The median sale price is a widely used metric that represents the middle value in a dataset of home sales, meaning half of the homes sold for more and half sold for less. This measure is preferred over the average sale price because it is less susceptible to being skewed by a few unusually high-priced or low-priced sales, providing a more accurate representation of typical home values. For instance, if a few luxury homes sell in a given month, the average price could be inflated, whereas the median would remain a more reliable indicator of the market’s midpoint.

Days on Market (DOM) indicates the number of days a property has been listed for sale until an offer is accepted. A low DOM suggests a fast-paced market with high demand, where homes are selling quickly, often at or above asking price. Conversely, a high DOM indicates a slower market, potentially signaling overpriced or less desirable properties. The median days on market nationally was 43 days in July 2025.

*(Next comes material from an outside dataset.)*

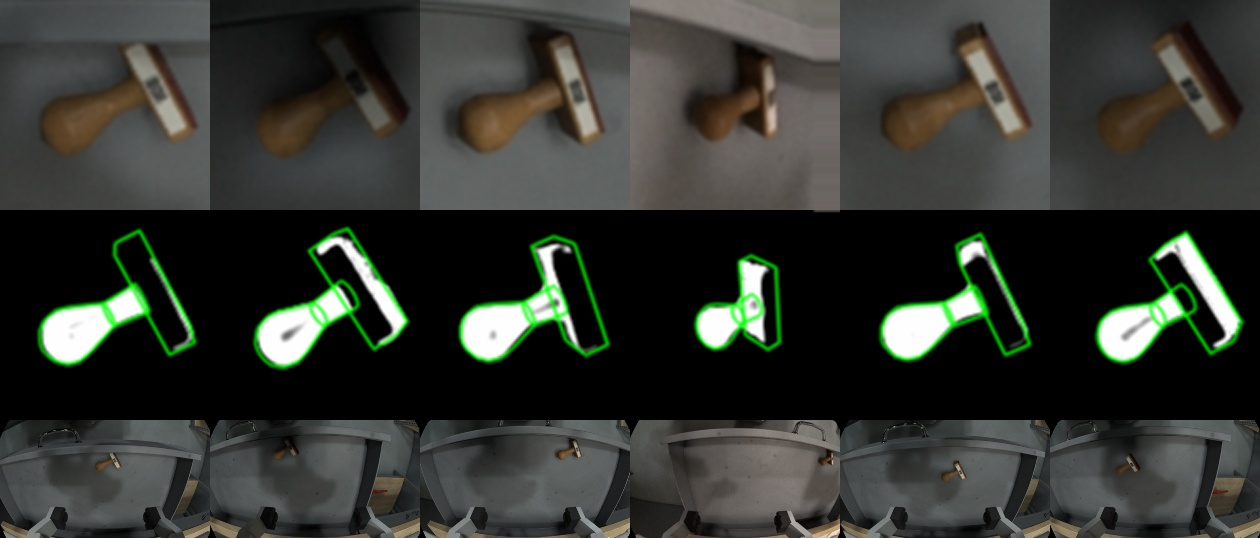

Inventory levels refer to the total number of homes available for sale. This metric is often expressed as “months of supply,” which calculates how long it would take to sell all existing homes at the current sales pace. A low inventory level, typically less than five to seven months of supply, indicates a seller’s market with limited choices for buyers and potential for price increases. A high inventory level, exceeding seven months, suggests a buyer’s market, where supply outstrips demand, potentially leading to price stabilization or declines.

Sales volume represents the total number or dollar amount of properties sold within a specific timeframe. Changes in sales volume can indicate shifts in market activity and buyer confidence. A rising sales volume generally suggests a healthy and active market with strong demand, while a declining volume can signal a slowdown or reduced buyer interest.